The Reserve Bank of India (RBI) has ordered all banks with exposure to the Punjab government’s food borrowing program to provide for potential losses after discovering that food grain supposed to have been bought with bank funds has vanished from godowns.
At least four people familiar with the matter said RBI’s directive has alarmed banks who now have to provide at least 15% of the loans, or a total of Rs 2,250 crore, in March and June quarters.
State Bank of India Chairperson Arundhati Bhattacharya said, April 18, the RBI has asked the top lender to make provisions for possible losses on account of the unfolding foodgrain scam in Punjab.
“Yes,” Bhattacharya told reporters when asked whether the regulator has asked the government-run bank to make provisions in the case. However, she did not elaborate.
Asked about the banks’ total exposure to the Punjab government, she said “I don’t have the exact numbers. We need to get those.”
Earlier in the day, Minister of State for Finance Jayant Sinha said the government is working to resolve the issue.
“We are working with the regulators as well as the banks and various other government agencies to ensure the matter with respect to the food stocks in Punjab is satisfactorily resolved,” Sinha told reporters.
Normally, all state government borrowings are sovereign and banks have been telling the regulator that there is no need to provide for potential losses. But the regulator has insisted on this move, underlining once again RBI Governor Raghuram Rajan’s take-no-prisoners approach when it comes to treating bad loans.“RBI does not agree,” one banker said. “It is not (convinced) about the recoverability of the receivables. Hence, it has asked banks to make provisions.”
The development, a bolt from the blue for the banking system, is also a huge embarrassment for the Badal government whose popularity is under pressure from a resurgent Aam Aadmi Party (AAP) and Congress. The state goes to polls in 2017.

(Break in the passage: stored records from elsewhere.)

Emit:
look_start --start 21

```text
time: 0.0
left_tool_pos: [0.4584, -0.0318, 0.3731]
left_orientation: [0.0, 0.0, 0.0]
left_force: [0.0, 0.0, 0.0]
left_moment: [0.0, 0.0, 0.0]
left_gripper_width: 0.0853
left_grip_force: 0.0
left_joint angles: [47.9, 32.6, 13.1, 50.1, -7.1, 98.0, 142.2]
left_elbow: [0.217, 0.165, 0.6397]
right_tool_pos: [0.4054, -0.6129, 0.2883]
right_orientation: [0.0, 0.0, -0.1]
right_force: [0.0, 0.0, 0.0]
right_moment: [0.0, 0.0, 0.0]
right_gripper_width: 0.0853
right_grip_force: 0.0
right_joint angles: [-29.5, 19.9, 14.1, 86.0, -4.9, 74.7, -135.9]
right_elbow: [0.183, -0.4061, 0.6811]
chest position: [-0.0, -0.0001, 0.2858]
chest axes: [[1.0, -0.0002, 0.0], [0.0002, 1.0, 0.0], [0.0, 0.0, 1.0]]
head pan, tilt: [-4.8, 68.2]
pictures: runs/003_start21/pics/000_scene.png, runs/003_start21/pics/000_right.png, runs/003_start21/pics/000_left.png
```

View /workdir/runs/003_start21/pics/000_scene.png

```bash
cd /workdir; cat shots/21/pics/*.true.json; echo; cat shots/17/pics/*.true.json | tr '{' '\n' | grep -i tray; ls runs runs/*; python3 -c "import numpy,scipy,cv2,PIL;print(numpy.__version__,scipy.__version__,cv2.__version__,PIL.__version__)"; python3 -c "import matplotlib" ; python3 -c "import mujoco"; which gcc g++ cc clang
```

The Akali Dal, a partner in the ruling NDA at the Centre, runs the state in alliance with BJP. The state government is believed to have told banks and RBI that there is no deficit and it would be able to repay the loans. An anguished banker told ET that his bank’s entire profit may be wiped out by the provisioning. “All the parties involved, state government, Centre and RBI, were aware of the deficiency — the stock versus the loan amount, but it is always the banks which have to pay the price. Why can’t the government set up an enquiry about the missing stock?”
Although the issue of ‘deficient stocks’ in Punjab’s granaries have been discussed for months, bankers did not think of provisioning as the loans were considered ‘zero-risk’ since they went into the state government’s books.
“There has been an issue of reconciliation between the Food Corporation of India (FCI) and Punjab state government, and till the matter gets resolved, RBI has told us to make 15% provision on the food credit given to Punjab government,” said a banker who preferred anonymity.
A mail sent to the Reserve Bank of India on April 20 evening did not elicit response. The central bank and commercial banks were shut for a national holiday on Thursday, April 21, When contacted over phone, FCI Chairman Yogendra Tripathi declined comment saying the Punjab government officials ‘will give a better clarity’.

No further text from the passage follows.